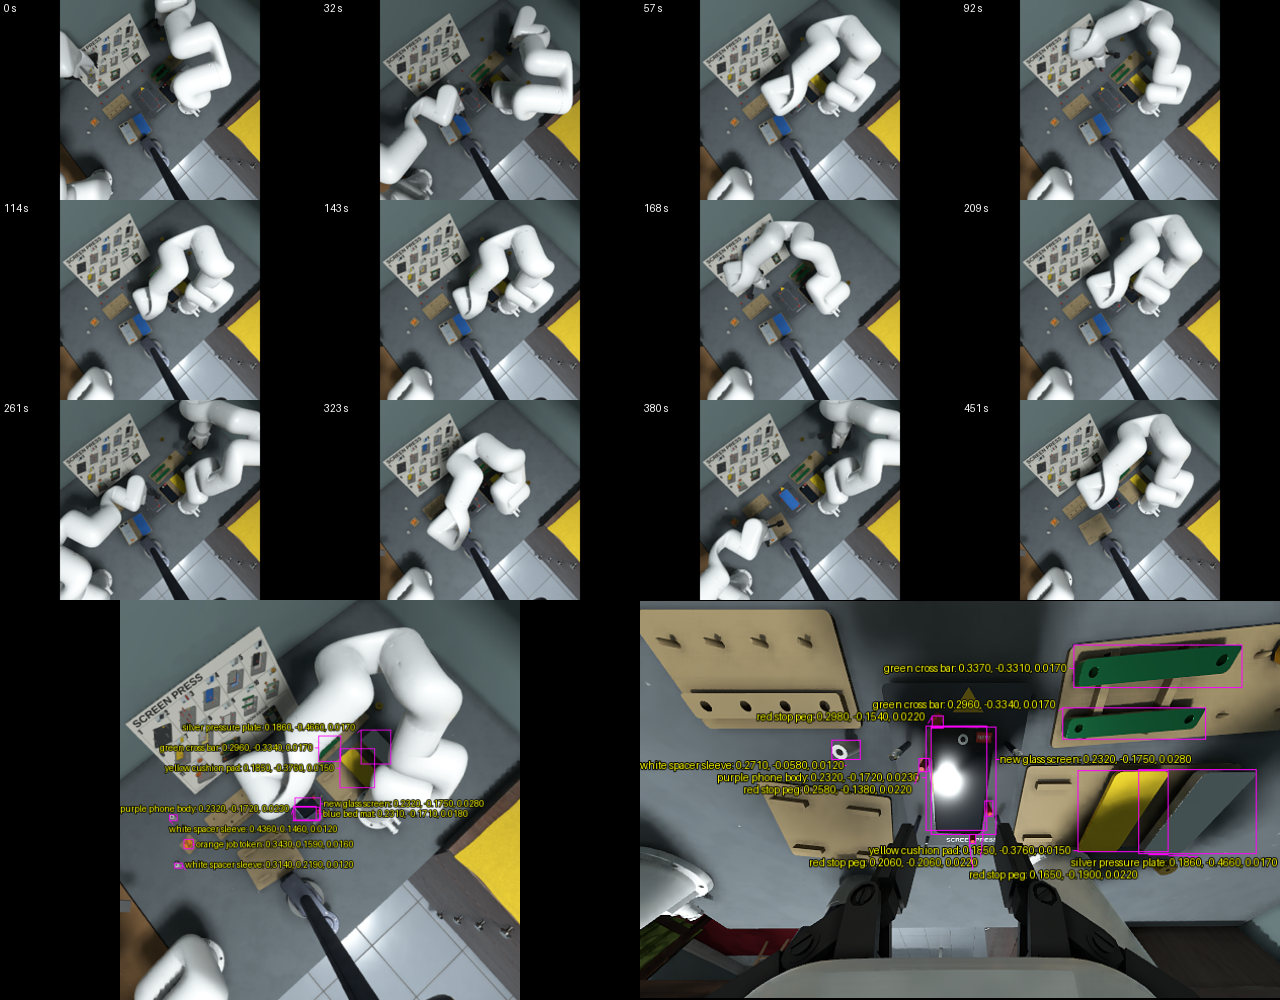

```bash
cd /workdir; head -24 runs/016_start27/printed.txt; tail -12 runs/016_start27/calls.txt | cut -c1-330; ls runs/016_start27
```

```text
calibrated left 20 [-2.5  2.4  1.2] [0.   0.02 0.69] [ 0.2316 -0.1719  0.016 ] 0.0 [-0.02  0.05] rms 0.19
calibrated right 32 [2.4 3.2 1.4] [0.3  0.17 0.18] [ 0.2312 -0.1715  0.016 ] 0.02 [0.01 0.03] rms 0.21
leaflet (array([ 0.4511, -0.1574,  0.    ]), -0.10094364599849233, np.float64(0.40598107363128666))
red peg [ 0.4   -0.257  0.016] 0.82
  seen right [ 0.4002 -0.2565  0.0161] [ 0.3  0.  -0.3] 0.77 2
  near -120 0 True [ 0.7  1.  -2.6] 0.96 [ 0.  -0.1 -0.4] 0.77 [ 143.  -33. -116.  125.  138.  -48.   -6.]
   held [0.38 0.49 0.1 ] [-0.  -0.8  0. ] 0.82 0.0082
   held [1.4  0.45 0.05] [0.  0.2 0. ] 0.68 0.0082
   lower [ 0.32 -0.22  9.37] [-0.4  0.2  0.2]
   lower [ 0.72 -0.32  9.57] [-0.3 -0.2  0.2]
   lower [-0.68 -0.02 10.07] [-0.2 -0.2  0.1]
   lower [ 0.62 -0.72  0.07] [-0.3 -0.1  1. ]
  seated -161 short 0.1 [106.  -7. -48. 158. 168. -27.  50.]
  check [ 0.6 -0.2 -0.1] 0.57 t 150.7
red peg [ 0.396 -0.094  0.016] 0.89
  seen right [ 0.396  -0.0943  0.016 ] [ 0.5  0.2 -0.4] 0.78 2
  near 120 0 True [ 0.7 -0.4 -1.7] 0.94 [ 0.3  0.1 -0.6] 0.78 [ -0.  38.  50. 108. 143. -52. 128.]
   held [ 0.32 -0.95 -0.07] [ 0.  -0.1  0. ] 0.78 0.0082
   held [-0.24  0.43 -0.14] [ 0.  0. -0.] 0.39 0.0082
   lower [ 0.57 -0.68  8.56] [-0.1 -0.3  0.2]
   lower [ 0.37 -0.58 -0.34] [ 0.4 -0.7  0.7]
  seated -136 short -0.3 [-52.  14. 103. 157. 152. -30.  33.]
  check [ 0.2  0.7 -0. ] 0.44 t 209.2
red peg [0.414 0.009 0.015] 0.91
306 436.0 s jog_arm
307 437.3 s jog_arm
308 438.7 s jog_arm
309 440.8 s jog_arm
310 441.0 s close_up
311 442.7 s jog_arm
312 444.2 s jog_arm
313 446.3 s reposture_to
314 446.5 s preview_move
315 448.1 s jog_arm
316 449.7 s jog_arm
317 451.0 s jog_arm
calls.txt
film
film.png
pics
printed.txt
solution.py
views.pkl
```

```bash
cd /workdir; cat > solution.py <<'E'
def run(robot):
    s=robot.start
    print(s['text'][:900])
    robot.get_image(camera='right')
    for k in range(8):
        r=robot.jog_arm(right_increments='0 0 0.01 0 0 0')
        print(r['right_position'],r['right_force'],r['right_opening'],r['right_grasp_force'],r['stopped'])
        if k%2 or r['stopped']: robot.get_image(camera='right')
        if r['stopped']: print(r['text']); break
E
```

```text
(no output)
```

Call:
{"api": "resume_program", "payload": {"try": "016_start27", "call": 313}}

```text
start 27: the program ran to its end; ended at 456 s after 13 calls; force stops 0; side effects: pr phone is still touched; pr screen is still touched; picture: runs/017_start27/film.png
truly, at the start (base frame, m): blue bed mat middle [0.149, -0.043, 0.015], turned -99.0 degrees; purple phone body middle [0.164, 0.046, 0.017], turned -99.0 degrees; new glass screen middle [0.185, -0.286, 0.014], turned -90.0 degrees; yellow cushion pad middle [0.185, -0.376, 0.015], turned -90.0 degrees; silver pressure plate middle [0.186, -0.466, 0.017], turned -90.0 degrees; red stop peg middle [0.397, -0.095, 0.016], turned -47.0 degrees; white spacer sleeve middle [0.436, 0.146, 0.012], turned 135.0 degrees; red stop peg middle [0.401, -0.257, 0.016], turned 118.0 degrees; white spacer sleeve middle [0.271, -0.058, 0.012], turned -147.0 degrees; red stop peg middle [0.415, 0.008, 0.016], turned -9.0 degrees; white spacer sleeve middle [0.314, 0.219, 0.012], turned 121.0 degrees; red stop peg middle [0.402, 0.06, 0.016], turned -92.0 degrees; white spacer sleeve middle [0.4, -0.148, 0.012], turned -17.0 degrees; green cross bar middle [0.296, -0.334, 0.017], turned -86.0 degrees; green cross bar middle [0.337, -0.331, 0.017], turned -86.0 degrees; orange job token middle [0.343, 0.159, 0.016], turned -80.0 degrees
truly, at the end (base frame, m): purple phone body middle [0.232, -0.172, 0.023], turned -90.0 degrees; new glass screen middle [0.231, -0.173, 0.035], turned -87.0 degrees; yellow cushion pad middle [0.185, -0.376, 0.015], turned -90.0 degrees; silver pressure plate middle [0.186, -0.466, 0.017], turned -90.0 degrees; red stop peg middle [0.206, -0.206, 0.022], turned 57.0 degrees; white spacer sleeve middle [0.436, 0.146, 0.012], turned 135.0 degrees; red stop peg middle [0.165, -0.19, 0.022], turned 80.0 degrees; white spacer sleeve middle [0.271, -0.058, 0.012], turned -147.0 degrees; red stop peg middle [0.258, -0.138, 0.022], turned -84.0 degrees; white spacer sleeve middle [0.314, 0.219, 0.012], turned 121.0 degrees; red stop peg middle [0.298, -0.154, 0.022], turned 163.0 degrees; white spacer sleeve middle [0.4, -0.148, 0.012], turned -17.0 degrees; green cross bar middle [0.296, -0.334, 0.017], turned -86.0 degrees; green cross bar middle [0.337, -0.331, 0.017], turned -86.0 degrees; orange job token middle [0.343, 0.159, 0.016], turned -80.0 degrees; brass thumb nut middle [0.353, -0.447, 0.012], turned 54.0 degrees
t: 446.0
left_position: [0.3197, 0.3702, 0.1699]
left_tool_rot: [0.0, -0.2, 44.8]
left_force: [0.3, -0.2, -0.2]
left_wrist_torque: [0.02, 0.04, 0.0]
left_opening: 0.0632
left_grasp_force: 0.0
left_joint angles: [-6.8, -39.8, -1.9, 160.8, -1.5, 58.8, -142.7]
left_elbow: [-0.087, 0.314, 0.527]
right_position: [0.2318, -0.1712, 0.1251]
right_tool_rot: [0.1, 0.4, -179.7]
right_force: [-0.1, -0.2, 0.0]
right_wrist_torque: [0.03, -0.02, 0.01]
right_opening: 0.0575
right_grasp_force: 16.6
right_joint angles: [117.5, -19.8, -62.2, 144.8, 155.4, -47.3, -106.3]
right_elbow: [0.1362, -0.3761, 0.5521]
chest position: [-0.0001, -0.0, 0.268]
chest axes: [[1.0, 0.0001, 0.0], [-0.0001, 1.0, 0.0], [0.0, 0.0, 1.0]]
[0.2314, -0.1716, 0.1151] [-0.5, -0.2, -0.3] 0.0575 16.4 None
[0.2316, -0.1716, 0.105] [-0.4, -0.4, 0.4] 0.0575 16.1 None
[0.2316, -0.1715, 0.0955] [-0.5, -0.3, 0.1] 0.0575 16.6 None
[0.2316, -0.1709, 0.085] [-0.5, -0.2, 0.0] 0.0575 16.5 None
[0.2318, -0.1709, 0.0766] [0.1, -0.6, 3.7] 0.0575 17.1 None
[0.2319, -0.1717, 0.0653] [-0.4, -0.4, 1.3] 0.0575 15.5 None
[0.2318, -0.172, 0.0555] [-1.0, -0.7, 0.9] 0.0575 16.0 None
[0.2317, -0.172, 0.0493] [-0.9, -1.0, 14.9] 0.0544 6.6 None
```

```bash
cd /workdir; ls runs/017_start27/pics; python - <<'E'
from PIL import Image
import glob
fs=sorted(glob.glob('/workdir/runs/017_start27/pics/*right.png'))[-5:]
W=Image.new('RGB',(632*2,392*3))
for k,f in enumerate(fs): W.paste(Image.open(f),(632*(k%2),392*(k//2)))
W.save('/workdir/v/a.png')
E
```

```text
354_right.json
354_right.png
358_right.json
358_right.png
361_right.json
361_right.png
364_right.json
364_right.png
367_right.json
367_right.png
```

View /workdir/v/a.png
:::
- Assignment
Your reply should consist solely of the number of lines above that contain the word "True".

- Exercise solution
2